The PC Engine CD-ROM² (1988) was the first CD-ROM peripheral for any console — predating the Sega CD by three years. It added 650 MB of storage, CD-quality audio, and enabled games with voice acting and cutscenes. The TurboDuo / PC Engine Duo (1991) combined the base console and CD-ROM into a single unit. Several hardware variants were produced, making the PC Engine family one of the most diverse in console history.

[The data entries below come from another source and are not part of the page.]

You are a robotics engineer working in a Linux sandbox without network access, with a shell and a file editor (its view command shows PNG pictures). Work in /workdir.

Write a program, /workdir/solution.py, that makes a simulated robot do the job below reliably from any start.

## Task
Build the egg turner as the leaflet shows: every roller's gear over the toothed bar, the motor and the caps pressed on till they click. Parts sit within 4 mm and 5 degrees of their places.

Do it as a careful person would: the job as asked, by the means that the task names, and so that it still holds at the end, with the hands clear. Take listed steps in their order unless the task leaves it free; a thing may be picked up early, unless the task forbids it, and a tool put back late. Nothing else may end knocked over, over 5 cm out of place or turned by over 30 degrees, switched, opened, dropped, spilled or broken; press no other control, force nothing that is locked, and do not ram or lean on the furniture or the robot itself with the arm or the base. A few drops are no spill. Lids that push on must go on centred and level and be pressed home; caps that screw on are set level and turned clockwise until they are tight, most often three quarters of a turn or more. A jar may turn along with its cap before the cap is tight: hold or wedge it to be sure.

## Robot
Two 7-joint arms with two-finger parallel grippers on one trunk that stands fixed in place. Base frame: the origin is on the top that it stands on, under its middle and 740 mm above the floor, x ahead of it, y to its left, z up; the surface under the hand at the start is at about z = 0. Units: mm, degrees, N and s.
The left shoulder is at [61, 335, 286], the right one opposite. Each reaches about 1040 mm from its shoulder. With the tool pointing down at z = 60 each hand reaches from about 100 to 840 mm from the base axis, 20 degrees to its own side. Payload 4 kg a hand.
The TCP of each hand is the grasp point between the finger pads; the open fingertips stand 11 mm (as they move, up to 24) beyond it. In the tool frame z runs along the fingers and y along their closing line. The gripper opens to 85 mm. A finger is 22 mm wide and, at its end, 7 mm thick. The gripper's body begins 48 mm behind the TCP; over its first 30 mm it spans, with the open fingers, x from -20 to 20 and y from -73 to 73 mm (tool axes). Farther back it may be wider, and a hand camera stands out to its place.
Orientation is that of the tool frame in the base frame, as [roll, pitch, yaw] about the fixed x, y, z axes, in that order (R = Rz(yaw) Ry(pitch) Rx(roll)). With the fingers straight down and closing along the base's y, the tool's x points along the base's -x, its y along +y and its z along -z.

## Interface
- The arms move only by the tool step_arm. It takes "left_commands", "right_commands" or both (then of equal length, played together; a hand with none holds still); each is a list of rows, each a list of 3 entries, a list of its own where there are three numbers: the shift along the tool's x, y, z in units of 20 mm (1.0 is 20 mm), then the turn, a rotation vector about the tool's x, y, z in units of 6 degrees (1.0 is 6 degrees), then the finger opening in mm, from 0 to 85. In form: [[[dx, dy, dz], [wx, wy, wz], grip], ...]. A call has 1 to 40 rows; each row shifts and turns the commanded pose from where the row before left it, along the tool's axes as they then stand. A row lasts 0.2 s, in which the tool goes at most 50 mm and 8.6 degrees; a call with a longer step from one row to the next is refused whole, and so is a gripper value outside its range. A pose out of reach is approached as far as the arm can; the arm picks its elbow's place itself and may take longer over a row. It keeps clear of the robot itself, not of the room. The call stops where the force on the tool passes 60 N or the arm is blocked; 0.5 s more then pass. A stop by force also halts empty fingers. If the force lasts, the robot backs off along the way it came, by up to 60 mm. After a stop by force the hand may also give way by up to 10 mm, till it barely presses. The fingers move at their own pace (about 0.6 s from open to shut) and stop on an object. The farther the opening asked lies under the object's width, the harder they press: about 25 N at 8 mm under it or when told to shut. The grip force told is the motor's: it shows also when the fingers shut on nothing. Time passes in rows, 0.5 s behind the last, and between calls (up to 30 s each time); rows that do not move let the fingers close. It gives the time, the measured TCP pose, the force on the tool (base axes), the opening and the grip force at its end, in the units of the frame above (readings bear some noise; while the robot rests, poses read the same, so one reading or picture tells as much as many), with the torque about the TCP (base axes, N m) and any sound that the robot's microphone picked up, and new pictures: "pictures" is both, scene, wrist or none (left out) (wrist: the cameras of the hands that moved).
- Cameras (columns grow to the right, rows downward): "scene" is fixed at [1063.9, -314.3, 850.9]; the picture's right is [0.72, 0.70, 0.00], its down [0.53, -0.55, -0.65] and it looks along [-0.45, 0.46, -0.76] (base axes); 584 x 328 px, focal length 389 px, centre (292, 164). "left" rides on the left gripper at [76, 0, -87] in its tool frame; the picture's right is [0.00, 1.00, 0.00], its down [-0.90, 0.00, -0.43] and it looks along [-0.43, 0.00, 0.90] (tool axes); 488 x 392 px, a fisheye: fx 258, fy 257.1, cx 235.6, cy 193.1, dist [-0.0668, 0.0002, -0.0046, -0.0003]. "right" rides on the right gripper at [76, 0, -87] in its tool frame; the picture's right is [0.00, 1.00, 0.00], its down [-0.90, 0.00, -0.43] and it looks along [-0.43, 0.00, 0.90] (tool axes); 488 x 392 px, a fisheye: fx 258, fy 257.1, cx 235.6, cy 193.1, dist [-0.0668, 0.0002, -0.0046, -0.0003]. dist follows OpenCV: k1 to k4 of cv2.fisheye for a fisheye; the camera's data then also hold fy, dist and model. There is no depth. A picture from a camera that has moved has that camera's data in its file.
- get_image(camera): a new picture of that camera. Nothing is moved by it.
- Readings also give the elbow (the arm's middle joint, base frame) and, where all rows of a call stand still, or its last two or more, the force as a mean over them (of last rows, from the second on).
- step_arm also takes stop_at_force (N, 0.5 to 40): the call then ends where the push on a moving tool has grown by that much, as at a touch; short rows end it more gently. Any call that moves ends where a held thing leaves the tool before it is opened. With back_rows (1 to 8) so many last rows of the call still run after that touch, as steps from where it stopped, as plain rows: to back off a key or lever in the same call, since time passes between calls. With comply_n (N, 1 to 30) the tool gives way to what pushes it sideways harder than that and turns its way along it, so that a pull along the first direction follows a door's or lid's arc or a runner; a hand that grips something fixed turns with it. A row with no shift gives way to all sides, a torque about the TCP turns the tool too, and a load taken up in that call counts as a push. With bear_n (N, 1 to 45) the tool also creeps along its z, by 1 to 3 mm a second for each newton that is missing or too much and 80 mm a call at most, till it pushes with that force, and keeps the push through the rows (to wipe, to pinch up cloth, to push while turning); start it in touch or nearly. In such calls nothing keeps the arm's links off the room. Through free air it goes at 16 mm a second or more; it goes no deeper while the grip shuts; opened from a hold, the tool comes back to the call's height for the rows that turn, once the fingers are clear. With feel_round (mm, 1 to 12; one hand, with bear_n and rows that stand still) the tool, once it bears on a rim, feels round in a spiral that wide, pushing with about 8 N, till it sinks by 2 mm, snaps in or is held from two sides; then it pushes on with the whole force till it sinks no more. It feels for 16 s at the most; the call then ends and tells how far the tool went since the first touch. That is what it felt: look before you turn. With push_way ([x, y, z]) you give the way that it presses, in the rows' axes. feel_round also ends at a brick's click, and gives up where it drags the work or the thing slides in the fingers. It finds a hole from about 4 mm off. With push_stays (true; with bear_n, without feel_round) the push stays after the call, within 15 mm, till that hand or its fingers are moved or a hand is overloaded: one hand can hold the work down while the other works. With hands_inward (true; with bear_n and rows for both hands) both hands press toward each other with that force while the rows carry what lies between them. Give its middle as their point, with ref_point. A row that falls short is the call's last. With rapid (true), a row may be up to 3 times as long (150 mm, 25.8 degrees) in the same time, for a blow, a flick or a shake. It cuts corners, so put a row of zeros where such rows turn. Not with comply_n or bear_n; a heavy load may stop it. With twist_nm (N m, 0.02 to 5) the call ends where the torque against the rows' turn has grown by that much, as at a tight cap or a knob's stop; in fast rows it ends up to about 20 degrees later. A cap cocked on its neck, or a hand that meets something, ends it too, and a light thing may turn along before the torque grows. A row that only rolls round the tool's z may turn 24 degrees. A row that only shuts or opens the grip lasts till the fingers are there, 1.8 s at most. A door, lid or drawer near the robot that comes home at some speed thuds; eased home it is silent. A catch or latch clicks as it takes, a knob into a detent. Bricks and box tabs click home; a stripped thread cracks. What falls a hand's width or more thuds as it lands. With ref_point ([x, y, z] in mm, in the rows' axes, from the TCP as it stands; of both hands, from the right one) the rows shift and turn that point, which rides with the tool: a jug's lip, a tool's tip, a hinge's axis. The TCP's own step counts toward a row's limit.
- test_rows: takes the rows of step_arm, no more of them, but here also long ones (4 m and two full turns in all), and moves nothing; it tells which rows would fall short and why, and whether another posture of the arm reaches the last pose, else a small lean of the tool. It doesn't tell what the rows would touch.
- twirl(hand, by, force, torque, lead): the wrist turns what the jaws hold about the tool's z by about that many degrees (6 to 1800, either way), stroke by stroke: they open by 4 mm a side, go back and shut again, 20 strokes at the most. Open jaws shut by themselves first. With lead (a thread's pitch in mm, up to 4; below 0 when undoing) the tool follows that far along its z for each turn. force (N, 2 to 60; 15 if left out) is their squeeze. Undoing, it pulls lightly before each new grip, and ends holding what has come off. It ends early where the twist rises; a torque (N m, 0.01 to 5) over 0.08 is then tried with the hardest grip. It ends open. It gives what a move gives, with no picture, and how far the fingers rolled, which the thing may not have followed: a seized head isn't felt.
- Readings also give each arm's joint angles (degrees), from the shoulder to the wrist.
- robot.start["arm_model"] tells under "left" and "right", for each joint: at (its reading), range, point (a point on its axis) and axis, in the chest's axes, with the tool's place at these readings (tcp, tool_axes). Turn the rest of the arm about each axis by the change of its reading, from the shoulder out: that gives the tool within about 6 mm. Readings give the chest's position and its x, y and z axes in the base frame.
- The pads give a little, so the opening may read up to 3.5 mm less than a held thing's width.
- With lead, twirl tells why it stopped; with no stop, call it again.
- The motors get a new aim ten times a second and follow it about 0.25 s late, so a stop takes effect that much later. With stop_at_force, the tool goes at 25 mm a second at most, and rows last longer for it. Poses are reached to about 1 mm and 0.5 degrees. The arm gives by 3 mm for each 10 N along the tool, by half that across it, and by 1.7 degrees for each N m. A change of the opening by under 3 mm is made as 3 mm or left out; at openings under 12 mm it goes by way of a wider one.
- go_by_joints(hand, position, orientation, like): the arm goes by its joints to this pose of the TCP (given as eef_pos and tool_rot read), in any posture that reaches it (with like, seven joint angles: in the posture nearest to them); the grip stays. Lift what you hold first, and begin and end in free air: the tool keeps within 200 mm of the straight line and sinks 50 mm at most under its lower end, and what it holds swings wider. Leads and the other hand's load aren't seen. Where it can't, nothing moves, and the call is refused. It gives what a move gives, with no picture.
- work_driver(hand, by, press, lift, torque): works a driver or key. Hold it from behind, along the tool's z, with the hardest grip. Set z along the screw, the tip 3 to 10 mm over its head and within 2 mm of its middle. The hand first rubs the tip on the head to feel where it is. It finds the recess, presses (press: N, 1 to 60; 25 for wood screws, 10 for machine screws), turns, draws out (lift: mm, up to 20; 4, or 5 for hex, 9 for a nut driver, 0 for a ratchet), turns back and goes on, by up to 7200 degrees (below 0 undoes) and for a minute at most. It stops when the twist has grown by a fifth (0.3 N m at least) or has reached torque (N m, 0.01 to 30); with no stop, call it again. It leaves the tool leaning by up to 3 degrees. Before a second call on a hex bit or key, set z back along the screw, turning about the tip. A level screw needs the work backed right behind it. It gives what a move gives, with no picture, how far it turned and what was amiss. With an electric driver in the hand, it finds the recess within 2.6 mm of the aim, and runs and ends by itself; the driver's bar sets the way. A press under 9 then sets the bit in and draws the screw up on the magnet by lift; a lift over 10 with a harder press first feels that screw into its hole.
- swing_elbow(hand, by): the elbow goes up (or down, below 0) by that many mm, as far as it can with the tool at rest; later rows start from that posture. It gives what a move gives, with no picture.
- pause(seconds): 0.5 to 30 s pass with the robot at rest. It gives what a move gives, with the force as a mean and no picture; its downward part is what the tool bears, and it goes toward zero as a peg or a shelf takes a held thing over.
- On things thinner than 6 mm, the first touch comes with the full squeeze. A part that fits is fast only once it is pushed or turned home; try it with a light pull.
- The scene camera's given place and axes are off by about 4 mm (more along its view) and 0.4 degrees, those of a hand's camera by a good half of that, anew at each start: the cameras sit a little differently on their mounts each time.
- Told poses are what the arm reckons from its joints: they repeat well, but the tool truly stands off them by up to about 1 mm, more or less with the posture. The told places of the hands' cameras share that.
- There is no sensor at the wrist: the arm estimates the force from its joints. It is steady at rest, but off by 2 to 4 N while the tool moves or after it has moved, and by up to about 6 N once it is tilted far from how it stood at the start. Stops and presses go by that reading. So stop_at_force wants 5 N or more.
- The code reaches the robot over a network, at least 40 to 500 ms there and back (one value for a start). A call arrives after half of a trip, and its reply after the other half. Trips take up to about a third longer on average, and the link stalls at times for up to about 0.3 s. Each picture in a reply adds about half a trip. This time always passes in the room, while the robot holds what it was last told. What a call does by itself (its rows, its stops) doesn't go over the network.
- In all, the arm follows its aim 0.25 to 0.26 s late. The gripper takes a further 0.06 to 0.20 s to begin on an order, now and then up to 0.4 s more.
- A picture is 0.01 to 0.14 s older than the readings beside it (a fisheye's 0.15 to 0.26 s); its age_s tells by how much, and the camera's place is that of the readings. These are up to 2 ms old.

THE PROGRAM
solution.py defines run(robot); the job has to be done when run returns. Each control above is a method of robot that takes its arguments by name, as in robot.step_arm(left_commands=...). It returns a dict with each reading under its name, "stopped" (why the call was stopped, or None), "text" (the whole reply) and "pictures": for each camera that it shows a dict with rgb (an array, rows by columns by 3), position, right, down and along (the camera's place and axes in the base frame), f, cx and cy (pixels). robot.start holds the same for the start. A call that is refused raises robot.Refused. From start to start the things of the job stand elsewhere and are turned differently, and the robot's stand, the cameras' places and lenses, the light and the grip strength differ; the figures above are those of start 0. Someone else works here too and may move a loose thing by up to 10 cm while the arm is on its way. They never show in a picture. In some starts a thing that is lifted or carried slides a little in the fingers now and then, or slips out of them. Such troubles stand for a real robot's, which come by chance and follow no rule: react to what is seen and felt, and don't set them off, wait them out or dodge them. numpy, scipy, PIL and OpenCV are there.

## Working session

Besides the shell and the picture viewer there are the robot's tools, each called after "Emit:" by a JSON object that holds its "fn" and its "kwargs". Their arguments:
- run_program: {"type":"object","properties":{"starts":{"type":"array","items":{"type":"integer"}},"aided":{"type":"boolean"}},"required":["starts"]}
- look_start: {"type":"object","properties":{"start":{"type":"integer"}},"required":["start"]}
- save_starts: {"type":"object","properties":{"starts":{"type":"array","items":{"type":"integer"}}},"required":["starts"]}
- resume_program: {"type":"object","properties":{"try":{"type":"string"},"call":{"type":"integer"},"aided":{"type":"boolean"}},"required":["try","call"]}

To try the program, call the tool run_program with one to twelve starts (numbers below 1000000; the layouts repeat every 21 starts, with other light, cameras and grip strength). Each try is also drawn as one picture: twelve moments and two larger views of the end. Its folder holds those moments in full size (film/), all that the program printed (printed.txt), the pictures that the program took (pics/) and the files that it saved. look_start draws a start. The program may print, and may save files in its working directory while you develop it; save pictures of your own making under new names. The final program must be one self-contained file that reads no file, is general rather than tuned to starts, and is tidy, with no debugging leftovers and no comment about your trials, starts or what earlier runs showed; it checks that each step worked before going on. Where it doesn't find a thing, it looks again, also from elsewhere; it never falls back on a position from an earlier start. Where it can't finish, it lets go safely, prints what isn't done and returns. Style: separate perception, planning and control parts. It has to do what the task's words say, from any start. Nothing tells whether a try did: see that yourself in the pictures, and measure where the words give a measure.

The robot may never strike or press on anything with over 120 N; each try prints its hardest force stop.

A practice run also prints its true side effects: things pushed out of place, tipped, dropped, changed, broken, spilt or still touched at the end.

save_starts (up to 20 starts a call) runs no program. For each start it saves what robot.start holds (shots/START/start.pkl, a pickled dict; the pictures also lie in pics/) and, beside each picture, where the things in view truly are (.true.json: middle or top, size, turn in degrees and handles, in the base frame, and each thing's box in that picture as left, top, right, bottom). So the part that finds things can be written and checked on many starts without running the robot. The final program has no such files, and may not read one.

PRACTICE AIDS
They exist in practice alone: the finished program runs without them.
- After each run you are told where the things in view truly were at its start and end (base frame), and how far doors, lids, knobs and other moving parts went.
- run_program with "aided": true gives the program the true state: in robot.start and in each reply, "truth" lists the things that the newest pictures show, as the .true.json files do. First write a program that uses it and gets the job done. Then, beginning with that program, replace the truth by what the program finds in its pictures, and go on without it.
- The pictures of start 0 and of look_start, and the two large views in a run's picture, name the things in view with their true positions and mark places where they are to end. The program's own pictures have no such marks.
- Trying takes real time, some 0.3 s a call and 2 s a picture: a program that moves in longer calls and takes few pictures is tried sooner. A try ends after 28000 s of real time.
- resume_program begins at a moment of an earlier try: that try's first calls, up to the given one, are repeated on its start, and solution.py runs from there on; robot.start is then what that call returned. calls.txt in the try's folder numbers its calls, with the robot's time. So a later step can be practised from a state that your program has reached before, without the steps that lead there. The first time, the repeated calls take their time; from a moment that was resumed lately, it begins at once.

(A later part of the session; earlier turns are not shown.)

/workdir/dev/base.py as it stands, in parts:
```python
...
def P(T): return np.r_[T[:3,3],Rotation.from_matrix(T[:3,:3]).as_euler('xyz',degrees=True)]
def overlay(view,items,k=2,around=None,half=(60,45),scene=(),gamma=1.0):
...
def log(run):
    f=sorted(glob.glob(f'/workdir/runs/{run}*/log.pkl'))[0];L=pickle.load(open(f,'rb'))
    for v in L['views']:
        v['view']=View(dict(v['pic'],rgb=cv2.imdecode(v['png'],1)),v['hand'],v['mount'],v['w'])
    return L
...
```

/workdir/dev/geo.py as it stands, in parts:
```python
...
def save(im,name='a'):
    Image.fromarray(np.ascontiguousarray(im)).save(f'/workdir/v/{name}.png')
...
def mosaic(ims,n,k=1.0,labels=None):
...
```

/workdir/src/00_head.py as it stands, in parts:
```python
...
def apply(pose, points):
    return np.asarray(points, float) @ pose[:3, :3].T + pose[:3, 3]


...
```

Hardware & Technical Specifications

The PC Engine used a Hudson Soft HuC6280 CPU at 7.16 MHz — a modified MOS 6502 variant, technically an 8-bit processor but running at roughly double the speed of the NES’s CPU. The HuC6270 VDC (Video Display Controller) and HuC6260 VCE (Video Color Encoder) handled graphics with impressive capabilities: up to 482 colors on screen from a palette of 512, smooth hardware scrolling, and large sprites. The system could display 64 sprites of up to 32×64 pixels — enabling detailed, arcade-quality character animation.

The game media was one of the PC Engine’s most distinctive features: HuCards — credit-card-sized ROM cartridges that slotted into the front of the console. HuCards were small, lightweight, and cheaper to manufacture than traditional cartridges. They held up to 2.5 Mbit of data.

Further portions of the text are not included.